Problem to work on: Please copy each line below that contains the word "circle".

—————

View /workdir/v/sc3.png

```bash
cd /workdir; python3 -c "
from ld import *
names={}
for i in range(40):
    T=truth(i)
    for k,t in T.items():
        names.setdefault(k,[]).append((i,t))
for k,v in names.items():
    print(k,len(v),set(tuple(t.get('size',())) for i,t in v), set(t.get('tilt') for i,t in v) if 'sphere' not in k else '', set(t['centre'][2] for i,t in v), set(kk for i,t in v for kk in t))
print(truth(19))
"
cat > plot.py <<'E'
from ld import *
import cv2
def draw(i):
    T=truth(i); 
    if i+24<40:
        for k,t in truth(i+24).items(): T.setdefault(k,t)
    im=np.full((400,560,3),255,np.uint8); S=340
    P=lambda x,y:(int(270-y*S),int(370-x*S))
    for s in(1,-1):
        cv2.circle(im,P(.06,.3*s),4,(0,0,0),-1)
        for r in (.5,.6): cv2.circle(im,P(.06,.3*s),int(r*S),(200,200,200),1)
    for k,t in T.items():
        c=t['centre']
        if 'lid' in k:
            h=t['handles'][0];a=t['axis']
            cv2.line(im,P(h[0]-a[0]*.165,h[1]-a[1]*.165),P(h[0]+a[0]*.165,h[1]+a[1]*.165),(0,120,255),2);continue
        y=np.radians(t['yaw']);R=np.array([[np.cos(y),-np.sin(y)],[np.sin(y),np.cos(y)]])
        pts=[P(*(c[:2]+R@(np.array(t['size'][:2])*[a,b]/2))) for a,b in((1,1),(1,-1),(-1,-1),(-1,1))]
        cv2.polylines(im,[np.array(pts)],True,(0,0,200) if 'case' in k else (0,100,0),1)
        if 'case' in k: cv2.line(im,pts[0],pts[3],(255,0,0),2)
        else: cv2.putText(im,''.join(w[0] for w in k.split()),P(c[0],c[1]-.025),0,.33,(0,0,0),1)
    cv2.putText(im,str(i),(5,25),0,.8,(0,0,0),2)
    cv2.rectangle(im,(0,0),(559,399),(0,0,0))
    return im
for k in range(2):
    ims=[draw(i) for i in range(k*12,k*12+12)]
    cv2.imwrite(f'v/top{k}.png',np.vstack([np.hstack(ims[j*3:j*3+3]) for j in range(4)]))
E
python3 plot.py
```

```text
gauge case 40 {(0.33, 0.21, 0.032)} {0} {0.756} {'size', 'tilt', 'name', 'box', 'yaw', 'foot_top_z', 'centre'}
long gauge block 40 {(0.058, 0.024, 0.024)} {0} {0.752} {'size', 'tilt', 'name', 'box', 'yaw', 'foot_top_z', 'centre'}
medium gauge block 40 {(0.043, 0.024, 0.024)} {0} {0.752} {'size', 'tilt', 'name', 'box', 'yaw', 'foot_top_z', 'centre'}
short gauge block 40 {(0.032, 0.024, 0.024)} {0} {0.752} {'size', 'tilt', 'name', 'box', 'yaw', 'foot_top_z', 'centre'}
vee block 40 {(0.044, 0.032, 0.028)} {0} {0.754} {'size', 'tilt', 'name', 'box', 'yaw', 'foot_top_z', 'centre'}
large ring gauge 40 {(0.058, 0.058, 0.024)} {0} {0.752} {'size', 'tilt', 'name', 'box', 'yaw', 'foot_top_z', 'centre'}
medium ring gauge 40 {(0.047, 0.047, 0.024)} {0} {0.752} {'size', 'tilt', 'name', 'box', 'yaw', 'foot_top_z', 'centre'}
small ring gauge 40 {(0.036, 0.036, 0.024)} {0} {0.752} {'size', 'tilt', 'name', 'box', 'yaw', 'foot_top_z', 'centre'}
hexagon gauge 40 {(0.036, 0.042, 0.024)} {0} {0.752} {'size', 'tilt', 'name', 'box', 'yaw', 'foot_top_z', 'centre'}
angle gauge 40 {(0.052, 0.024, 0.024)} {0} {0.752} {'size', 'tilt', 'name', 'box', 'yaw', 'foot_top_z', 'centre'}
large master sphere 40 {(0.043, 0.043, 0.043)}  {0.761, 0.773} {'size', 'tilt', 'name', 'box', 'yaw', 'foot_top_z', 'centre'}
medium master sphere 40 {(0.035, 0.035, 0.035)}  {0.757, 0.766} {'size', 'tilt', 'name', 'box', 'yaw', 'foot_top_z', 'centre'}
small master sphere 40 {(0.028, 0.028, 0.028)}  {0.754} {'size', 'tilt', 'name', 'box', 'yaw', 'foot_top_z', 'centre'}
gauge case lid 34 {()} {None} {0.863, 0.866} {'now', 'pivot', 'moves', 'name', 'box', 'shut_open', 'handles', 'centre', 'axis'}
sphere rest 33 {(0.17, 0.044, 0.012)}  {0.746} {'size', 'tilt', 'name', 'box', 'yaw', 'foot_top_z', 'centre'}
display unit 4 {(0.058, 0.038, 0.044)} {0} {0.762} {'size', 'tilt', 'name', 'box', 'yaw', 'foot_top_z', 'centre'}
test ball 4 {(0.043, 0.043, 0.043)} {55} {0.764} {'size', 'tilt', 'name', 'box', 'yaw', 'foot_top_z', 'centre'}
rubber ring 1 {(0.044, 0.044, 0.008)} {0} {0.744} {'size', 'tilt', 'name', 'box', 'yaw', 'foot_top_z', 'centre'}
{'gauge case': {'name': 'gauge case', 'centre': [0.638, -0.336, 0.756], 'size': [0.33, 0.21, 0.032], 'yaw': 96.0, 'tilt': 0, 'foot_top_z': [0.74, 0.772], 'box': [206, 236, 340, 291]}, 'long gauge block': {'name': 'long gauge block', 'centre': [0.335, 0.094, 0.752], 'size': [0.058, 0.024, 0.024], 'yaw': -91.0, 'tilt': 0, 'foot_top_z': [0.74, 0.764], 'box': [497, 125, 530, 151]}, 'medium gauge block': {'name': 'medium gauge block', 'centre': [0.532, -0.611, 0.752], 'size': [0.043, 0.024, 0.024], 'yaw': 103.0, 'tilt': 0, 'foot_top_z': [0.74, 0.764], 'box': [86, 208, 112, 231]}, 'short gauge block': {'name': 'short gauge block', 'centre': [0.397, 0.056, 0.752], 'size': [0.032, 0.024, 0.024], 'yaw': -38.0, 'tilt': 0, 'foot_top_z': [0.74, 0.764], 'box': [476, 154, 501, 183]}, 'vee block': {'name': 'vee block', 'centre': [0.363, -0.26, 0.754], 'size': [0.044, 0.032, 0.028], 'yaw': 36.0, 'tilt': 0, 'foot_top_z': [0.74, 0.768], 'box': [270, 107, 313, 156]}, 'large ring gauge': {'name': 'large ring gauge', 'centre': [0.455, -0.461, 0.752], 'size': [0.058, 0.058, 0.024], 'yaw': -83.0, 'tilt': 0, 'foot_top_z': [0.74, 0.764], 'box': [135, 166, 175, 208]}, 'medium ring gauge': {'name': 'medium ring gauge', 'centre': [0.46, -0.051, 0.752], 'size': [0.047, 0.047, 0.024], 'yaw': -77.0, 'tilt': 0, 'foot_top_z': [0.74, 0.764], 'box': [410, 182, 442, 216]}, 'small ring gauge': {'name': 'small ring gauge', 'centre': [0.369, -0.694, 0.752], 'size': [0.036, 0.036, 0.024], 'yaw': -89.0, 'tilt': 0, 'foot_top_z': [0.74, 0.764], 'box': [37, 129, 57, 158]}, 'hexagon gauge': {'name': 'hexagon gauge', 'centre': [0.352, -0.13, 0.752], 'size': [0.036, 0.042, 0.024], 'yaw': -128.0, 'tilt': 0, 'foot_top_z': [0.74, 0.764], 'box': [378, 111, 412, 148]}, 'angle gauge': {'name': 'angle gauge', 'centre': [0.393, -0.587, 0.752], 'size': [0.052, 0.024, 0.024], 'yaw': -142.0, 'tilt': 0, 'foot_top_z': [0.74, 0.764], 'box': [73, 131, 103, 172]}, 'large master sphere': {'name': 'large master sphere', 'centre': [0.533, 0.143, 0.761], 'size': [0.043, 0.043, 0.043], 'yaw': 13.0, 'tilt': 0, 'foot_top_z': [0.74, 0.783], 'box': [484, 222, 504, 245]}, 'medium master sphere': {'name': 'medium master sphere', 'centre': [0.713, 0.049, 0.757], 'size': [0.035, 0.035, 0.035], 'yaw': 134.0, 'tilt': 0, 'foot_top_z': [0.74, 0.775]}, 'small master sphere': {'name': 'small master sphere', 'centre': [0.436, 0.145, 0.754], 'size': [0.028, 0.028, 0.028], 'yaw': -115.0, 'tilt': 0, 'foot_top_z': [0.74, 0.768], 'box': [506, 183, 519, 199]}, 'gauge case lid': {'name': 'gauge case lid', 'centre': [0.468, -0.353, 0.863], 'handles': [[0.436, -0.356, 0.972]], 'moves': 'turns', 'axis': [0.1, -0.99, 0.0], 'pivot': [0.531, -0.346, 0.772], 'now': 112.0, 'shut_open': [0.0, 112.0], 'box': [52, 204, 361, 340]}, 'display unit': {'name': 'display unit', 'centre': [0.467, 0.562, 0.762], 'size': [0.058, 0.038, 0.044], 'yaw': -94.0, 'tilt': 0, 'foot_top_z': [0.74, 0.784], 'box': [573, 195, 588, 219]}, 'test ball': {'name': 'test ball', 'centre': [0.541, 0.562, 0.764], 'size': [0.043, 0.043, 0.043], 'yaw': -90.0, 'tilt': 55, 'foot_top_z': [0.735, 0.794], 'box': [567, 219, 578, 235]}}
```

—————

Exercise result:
        cv2.circle(im,P(.06,.3*s),4,(0,0,0),-1)
        for r in (.5,.6): cv2.circle(im,P(.06,.3*s),int(r*S),(200,200,200),1)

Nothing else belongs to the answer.